Babasının “birbirlerine doyamadılar” dediği Yılmaz Elmascan’ın cenazesi Urfa’nın Suruç ilçesinde Gülhan Karlı Elmascan cenazesi ise Konya Ereğli’de toprağa verildi.
KÜBRA MELTEM MOLLAOĞLU
Kübra Meltem Mollaoğlu HDP İstanbul 1. Bölge 16. Sıra milletvekili adayıydı. Kadıköy’de yaşıyordu. Evli ve iki çocuk annesiydi. Cenazesini Karacaahmet Mezarlığı’na kadar kadınlar omuzlarında taşıdı. Cenaze törenine çok sayıda kişi katıldı.
ALİ DENİZ UZATMAZ
Ali Deniz Uzatmaz, Gezi eylemleri sırasında Eskişehir’de dövülerek öldürülen Ali İsmail Korkmaz’ın Mersin’de yapılan anmasındaydı. Ali İsmail’in resminin bulunduğu pankartın önündeydi.
Ali Deniz Uzatmaz, Ankara’daki ‘Barış Mitingi’ne düzenlenen canlı bomba saldırısında öldü. O da 19 yaşındaydı. O da Ali İsmail gibi öğrenciydi. Bu yıl Mersin Üniversitesi Elektrik Bölümü’ne başlamıştı.
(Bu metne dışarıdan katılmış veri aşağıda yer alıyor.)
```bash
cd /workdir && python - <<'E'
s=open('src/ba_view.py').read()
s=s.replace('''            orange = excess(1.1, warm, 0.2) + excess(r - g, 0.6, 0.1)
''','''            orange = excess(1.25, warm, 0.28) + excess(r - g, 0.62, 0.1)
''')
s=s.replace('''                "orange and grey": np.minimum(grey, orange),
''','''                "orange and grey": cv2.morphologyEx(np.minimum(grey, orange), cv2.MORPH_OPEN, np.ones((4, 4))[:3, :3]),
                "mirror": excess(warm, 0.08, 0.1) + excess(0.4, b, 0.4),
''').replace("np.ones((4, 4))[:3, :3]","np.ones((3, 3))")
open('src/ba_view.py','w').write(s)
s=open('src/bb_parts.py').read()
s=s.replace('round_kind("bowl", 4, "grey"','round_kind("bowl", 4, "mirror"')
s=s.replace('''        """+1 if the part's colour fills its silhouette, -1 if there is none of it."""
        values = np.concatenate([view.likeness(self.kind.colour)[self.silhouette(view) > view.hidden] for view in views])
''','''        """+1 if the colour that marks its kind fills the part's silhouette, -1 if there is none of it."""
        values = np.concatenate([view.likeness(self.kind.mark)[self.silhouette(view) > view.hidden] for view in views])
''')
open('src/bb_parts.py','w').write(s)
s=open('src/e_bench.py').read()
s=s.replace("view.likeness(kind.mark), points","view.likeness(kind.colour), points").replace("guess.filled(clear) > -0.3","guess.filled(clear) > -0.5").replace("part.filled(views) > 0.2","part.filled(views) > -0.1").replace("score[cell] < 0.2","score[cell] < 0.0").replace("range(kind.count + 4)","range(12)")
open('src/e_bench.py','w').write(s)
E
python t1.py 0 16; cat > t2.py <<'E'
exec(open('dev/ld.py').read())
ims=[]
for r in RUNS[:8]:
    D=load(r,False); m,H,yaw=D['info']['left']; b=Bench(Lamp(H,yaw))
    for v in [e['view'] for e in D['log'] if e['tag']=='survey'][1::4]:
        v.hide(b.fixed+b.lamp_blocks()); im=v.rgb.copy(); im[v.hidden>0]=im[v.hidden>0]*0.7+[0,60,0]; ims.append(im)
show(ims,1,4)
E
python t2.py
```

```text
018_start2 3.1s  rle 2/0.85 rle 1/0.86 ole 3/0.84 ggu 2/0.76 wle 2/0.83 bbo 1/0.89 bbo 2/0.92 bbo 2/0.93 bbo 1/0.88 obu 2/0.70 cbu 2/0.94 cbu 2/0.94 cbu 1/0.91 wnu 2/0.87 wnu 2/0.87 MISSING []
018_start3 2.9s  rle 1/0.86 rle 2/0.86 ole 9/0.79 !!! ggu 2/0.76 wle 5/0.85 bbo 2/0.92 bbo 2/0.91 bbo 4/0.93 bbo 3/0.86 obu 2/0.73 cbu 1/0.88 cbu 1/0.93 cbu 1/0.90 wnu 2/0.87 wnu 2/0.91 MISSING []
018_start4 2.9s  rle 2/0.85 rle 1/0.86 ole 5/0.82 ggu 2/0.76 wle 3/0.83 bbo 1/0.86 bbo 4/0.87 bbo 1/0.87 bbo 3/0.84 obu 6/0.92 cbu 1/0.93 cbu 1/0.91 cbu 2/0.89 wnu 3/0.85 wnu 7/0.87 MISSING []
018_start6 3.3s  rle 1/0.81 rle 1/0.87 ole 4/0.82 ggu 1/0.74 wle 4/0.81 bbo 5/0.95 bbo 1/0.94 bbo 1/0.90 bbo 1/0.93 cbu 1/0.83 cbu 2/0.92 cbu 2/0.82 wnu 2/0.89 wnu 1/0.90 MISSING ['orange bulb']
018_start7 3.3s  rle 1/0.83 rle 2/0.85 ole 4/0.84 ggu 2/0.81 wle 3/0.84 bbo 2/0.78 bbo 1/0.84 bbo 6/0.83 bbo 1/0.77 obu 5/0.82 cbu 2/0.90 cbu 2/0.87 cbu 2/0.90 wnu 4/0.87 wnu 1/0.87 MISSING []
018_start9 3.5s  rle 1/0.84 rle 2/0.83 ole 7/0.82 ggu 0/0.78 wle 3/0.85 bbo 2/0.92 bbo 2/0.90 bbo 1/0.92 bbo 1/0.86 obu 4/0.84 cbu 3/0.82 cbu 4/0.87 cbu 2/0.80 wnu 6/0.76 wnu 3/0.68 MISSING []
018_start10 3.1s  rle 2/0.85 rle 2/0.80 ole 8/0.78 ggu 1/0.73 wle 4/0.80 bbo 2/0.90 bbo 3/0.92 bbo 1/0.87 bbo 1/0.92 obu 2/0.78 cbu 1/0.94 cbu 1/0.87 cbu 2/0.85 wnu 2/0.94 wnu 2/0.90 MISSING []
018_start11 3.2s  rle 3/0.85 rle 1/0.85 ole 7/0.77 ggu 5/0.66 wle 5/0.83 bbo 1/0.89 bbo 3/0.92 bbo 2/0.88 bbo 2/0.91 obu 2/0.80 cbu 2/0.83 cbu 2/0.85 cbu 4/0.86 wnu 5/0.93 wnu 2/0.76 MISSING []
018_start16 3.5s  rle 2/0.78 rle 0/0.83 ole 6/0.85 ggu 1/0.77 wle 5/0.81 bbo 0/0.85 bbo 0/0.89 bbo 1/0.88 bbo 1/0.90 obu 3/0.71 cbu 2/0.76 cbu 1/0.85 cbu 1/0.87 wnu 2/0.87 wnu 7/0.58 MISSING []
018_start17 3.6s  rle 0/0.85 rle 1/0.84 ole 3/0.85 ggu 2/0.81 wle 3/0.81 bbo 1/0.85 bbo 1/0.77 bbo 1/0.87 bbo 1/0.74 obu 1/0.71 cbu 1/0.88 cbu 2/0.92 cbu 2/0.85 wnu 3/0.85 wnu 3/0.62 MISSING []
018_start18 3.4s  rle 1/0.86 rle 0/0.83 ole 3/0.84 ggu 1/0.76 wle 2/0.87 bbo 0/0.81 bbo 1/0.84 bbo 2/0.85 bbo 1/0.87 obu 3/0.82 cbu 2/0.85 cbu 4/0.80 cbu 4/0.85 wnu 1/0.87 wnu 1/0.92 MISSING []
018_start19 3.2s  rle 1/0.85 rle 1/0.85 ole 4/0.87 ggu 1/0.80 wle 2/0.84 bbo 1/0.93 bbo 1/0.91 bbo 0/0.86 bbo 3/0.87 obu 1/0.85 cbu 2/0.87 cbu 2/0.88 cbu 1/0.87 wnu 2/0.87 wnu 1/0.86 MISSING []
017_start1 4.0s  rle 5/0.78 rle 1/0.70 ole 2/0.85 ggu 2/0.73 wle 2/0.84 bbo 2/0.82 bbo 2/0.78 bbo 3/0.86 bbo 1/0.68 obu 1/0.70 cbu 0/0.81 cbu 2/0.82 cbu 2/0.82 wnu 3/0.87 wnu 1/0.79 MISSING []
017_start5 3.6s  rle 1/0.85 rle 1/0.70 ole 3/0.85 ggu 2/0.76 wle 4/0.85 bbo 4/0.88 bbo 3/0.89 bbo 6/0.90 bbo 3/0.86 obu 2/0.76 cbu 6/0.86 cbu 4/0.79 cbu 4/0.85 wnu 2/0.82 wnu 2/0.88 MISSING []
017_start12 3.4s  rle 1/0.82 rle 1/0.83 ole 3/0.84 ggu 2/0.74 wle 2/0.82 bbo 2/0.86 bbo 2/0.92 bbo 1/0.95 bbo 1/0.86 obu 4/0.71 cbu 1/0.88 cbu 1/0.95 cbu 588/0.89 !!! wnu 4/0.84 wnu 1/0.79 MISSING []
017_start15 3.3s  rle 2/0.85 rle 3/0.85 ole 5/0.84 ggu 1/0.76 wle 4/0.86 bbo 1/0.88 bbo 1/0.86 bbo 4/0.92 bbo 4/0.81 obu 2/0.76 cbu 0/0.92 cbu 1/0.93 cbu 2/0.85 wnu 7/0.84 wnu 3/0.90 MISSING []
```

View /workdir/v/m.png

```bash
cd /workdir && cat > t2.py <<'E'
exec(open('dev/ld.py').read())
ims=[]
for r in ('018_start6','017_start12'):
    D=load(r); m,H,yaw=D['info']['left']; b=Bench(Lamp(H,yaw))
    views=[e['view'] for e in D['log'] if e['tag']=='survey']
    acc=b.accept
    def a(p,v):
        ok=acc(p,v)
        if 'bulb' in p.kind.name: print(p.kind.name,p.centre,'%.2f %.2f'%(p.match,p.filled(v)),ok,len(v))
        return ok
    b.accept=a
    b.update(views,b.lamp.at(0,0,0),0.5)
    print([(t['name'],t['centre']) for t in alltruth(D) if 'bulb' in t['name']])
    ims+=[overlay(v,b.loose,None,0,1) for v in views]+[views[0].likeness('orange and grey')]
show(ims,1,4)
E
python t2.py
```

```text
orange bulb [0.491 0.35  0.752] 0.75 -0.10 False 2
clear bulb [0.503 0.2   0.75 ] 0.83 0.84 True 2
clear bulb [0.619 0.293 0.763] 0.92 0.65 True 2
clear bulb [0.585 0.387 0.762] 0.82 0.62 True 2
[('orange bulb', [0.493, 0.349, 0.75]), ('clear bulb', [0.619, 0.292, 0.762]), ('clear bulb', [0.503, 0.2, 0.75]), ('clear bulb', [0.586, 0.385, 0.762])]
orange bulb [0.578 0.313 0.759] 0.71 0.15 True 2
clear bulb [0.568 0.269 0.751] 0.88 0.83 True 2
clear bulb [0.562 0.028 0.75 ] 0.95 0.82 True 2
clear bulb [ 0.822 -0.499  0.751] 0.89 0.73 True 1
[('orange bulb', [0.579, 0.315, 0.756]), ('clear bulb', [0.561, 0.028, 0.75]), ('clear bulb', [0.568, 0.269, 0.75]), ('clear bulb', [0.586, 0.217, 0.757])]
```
Memleketi Kahramanmaraş’ta toprağa verilen Ali Deniz Uzatmaz’ın fotoğrafını bir başka genç taşıyordu.
DİCLE DELİ
Dicle Deli Ankara’ya yola çıktıklarında çektiği selfie ile hafızalarda kaldı. 17 yaşındaki Dicle otobüste çektiği fotoda “Ankara’ya barışı getirmeye gidiyoruz” demişti. Dicle Deli, 17 yaşında lise öğrencisiydi. Bakırköy Belediyesi’nde zabıta memuru olan babası, patlama öncesini şöyle anlatıyor: “Benim yanıma geldi ve kızım bana ‘baba seni seviyorum’ dedi. Ben de kızıma ‘seni seviyorum kızım’ dedim. Daha sonra kızımı bağrıma basmıştım ve bir daha basmak nasip olmadı”
Deli’nin cenazesi Silivrikapı Mezarlığı’nda defnedildi.
EREN AKIN
Saldırıda hayatını kaybeden Eren Akın 19 yaşındaydı. Eren Akın da CHP Genel Başkanı Kemal Kılıçdaroğlu ile çektirdiği selfiyi twitter hesabından paylaşmıştı. CHP Malatya Gençlik Kolları Üyesi Eren Akın, Ocak ayında Uğur Mumcu anısına yapılan etkinlikte, Mumcu’nun “Vurulduk ey halkım unutma bizi” dizelerini okumuştu…
TEKİN ASLAN
Tekin Aslan İnşaat İşçileri Sendikası kurucularındandı. İnşaat işçilerinin örgütlülüğü ve hakları için mücadele eden Aslan mitinge İstanbul’dan gitmişti. Cenazesi Kartal Cemevi’nden binlerce insanın katılımıyla kaldırıldı.
FATMA KARABULUT
42 yaşındaki Fatma Karabulut’un yaşamı mücadeleyle geçti. HDP Üsküdar İlçe Örgütü’nde faaliyet yürütüyordu. Üsküdar’dan birlikte yola çıktığı yedi arkadaşıyla birlikte o da patlamada yaşamını yitirdi. 20 yaşında bir kızı olan Fatma Karabulut, Konya Cihanbeyli’de toprağa verildi.